HEATING POWER OF DIFFERENT KINDS OF FUEL.

Air-dry Wood 2800
Air-dry Peat25003000
Perfectly dry Wood3600
Perfectly dry Peat30004000
Air-dry Lignite or Brown Coal33004200
Perfectly dry Lignite or Brown Coal40005000
Bituminous Coal38007000
Anthracite7500
Wood Charcoal63007500
Coke65007600

4.—Modes of Burning Peat.

In the employment of peat fuel, regard must be had to its shape and bulk. Commonly, peat is cut or moulded into blocks or sods like bricks, which have a length of 8 to 18 inches; a breadth of 4 to 6 inches, and a thickness of 1-½ to 3 inches. Machine peat is sometimes formed into circular disks of 2 to 3 inches diameter, and 1 to 2 inches thickness and thereabouts. It is made also in the shape of balls of 2 to 3 inches diameter. Another form is that of thick-walled pipes, 2 to 3 inches in diameter, a foot or more long, and with a bore of one-half inch.

Flat blocks are apt to lie closely together in the fire, and obstruct the draft. A fire-place, constructed properly for burning them, should be shallow, not admitting of more than two or three layers being superposed. According to the bulkiness of the peat, the fire-place should be roomy, as regards length and breadth.

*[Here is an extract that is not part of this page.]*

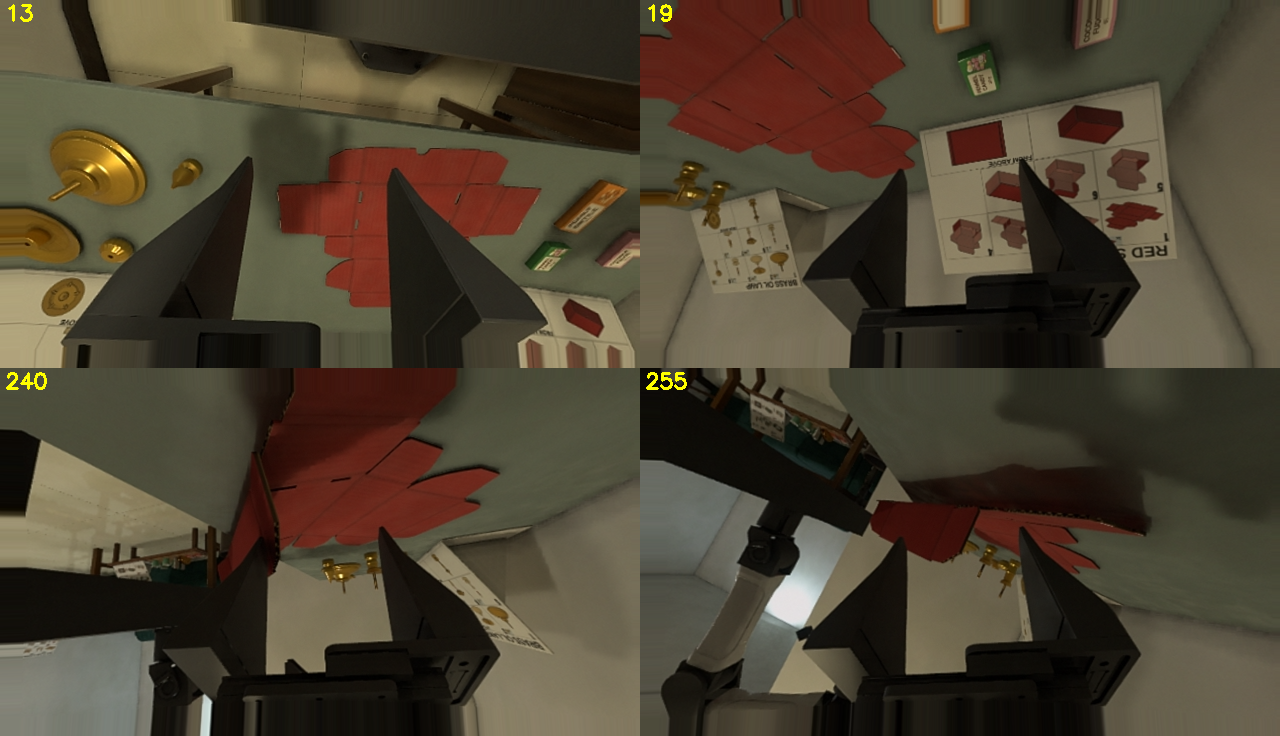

Fibrous and easily crumbling peat is usually burned upon a hearth, i. e. without a grate, either in stoves or open fire-places. Dense peat burns best upon a grate, the bars of which should be thin and near together, so that the air have access to every part of the fuel. The denser and tougher the peat, and the more its shape corresponds with that usual to coal, the better is it adapted for use in our ordinary coal stoves and furnaces.

5.—Burning of broken peat.

Fig. 1.—STAIR GRATE.

Broken peat—the fragments and waste of the cut or moulded blocks, and peat as obtained by plowing and harrowing the surface of drained peat-beds—may be used to advantage in the stair grate, fig. 1, which was introduced some years ago in Austria, and is adapted exclusively for burning finely divided fuel. It consists of a series of thin iron bars 3 to 4 inches wide, a, a, a, ... which are arranged above each other like steps, as shown in the figure. They are usually half as long as the grate is wide, and are supported at each end by two side pieces or walls, l. Below, the grate is closed by a heavy iron plate. The fuel is placed in the hopper A, which is kept filled, and from which it falls down the incline as rapidly as it is consumed. The air enters from the space G, and is regulated by doors, not shown in the cut, which open into it. The masonry is supported at u, by a hollow iron beam. Below, a lateral opening serves for clearing out the ashes. The effect of the fire depends upon the width of the throat of the hopper at u, which regulates the supply of fuel to the grate, and upon the inclination of the latter. The throat is usually from 6 to 8 inches wide, according to the nature of the fuel. The inclination of the grate is 40 to 45° and, in general, should be that which is assumed by the sides of a pile of the fuel to be burned, when it is thrown up into a heap. This grate ensures complete combustion of fuel that would fall through ordinary grates, and that would merely smoulder upon a hearth. The fire admits of easy regulation, the ashes may be removed and the fuel may be supplied without checking the fire. Not only broken peat, but coal dust, saw dust, wood turnings and the like may be burned on this grate. The figure represents it as adapted to a steam boiler.